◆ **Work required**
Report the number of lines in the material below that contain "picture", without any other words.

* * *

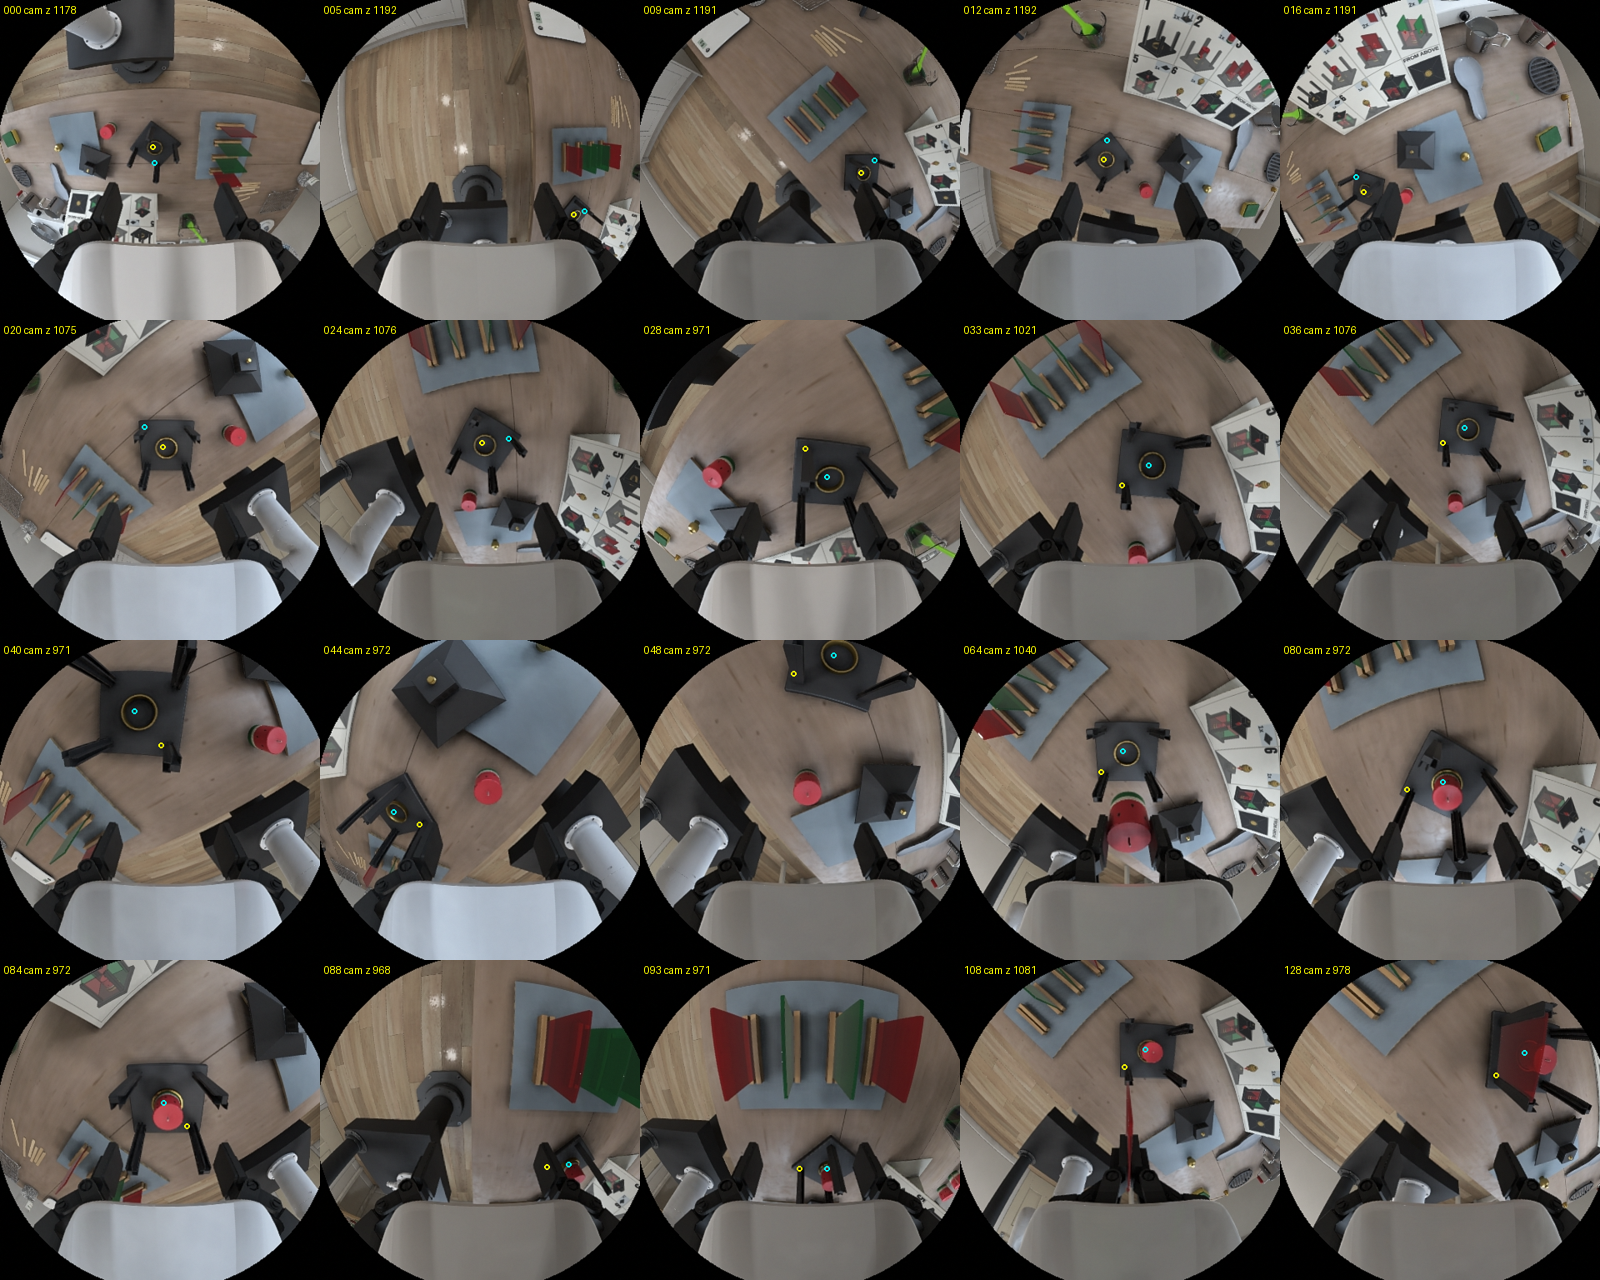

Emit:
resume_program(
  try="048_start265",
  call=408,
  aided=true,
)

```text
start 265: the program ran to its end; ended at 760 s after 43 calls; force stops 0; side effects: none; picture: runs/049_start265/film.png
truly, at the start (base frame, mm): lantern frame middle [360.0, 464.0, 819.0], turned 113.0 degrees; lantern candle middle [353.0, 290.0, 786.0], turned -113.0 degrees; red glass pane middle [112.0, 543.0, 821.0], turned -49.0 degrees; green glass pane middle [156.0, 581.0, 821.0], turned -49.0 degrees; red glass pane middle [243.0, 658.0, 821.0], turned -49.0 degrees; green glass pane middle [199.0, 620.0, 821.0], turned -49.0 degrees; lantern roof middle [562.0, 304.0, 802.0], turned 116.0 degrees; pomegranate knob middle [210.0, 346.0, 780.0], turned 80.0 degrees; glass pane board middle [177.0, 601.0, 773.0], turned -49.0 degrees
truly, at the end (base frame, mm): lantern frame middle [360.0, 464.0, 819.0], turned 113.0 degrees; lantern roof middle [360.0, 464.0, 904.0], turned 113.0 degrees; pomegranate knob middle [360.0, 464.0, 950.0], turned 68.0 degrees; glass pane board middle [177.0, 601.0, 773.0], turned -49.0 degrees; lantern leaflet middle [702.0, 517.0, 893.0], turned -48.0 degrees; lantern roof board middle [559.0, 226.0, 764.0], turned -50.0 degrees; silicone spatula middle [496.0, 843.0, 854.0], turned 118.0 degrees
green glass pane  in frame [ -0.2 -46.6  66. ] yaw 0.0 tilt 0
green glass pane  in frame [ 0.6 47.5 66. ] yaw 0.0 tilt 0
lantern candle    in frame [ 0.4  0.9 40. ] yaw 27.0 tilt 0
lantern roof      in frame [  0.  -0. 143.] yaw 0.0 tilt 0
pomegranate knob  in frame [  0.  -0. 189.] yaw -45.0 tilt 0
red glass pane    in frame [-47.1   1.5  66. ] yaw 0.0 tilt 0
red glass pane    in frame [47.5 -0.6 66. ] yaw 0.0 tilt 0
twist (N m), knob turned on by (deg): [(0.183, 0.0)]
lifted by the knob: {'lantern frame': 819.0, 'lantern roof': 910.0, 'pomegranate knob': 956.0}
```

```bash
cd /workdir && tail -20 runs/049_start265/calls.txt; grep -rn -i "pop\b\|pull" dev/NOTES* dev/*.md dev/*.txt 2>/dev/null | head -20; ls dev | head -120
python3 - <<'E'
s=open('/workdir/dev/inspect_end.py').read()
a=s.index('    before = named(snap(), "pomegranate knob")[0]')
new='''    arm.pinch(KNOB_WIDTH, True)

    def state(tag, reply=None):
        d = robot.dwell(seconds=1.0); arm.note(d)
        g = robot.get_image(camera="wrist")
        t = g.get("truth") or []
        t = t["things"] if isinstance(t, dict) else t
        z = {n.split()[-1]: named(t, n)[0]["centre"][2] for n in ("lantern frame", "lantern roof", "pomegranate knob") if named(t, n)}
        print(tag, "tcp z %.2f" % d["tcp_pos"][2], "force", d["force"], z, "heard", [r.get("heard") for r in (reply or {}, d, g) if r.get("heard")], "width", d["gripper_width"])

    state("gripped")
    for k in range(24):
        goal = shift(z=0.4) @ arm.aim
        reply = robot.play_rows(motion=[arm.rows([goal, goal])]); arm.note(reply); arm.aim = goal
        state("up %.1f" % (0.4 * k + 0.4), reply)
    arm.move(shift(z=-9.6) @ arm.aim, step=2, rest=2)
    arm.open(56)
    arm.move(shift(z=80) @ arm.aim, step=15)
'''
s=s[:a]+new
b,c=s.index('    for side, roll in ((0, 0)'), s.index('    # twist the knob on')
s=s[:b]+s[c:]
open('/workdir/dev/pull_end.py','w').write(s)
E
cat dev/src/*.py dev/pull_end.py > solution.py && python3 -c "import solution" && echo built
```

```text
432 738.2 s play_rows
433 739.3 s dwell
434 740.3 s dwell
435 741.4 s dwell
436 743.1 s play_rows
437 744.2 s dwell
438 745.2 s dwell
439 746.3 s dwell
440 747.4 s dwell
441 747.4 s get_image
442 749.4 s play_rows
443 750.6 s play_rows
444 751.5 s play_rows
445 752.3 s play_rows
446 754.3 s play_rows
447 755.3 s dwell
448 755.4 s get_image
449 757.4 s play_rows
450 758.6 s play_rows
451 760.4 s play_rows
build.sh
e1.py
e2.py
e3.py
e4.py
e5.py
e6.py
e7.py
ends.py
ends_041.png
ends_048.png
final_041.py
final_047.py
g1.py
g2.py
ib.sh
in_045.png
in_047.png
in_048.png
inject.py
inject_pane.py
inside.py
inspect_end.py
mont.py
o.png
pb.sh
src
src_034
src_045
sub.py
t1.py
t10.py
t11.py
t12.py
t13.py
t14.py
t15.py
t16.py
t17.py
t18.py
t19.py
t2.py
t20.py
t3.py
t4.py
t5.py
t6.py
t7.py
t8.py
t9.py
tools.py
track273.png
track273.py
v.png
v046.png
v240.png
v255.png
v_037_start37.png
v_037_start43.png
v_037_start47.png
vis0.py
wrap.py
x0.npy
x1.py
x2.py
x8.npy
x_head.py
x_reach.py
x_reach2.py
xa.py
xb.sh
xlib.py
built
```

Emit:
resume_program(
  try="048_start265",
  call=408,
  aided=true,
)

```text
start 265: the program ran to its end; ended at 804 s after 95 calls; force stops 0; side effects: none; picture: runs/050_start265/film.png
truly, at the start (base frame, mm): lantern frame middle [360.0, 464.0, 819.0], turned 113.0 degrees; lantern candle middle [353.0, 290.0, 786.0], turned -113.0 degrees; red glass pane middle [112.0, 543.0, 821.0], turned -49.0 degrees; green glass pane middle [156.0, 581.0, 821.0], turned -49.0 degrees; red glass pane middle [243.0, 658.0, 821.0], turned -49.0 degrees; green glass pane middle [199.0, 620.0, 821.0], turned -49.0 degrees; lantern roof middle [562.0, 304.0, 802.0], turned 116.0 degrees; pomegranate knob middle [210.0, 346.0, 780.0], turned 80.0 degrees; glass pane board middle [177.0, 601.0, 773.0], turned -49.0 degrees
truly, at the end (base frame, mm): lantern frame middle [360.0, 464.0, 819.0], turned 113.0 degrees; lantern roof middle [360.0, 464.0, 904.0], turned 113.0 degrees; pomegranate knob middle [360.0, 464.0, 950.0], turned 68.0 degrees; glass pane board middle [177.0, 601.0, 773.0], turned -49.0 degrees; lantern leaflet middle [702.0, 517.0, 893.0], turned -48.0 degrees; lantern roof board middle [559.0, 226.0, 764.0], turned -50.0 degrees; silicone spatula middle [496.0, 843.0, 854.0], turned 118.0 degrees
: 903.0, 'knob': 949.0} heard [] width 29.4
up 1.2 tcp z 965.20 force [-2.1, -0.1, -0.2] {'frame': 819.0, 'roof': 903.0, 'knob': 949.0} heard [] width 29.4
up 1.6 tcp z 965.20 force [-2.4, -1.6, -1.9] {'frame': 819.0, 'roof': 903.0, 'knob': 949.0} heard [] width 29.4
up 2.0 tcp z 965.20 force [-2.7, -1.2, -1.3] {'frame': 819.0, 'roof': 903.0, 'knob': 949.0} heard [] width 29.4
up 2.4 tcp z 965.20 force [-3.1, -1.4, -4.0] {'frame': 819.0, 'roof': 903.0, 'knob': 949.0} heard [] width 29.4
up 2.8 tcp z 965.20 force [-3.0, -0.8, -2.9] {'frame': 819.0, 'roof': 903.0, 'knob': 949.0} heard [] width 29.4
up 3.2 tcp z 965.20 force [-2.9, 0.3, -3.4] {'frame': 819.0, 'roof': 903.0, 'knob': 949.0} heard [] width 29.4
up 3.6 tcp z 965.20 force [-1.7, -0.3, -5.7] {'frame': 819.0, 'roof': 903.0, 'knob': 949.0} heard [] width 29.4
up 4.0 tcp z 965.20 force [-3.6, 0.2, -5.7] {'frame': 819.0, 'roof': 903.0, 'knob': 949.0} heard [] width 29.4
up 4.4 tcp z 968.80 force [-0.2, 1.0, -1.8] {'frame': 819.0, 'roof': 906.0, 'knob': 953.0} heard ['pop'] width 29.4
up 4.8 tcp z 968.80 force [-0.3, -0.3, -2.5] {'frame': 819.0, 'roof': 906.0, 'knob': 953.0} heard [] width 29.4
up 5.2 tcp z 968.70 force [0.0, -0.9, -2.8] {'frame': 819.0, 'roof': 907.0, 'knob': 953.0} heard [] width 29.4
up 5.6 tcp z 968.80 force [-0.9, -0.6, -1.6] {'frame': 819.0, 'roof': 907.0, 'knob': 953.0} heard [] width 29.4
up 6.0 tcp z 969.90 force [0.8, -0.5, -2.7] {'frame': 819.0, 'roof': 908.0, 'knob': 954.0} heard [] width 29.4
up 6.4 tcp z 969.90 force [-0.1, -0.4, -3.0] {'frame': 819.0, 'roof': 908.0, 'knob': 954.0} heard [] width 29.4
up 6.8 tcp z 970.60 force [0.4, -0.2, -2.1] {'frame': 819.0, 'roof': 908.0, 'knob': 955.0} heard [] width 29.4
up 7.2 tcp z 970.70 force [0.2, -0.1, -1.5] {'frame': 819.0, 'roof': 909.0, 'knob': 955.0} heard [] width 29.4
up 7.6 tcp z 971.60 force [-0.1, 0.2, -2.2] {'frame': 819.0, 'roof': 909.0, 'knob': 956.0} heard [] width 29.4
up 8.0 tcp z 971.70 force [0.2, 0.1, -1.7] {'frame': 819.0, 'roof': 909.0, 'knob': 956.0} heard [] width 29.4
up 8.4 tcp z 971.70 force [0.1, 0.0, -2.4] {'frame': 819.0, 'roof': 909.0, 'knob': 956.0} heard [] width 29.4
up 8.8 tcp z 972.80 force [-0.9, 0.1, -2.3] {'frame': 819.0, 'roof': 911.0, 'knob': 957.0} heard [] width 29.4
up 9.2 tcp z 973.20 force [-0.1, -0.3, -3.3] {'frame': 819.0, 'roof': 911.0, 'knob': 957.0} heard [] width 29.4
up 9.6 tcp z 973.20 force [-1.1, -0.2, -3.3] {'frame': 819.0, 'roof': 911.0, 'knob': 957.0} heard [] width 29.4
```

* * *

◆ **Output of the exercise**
2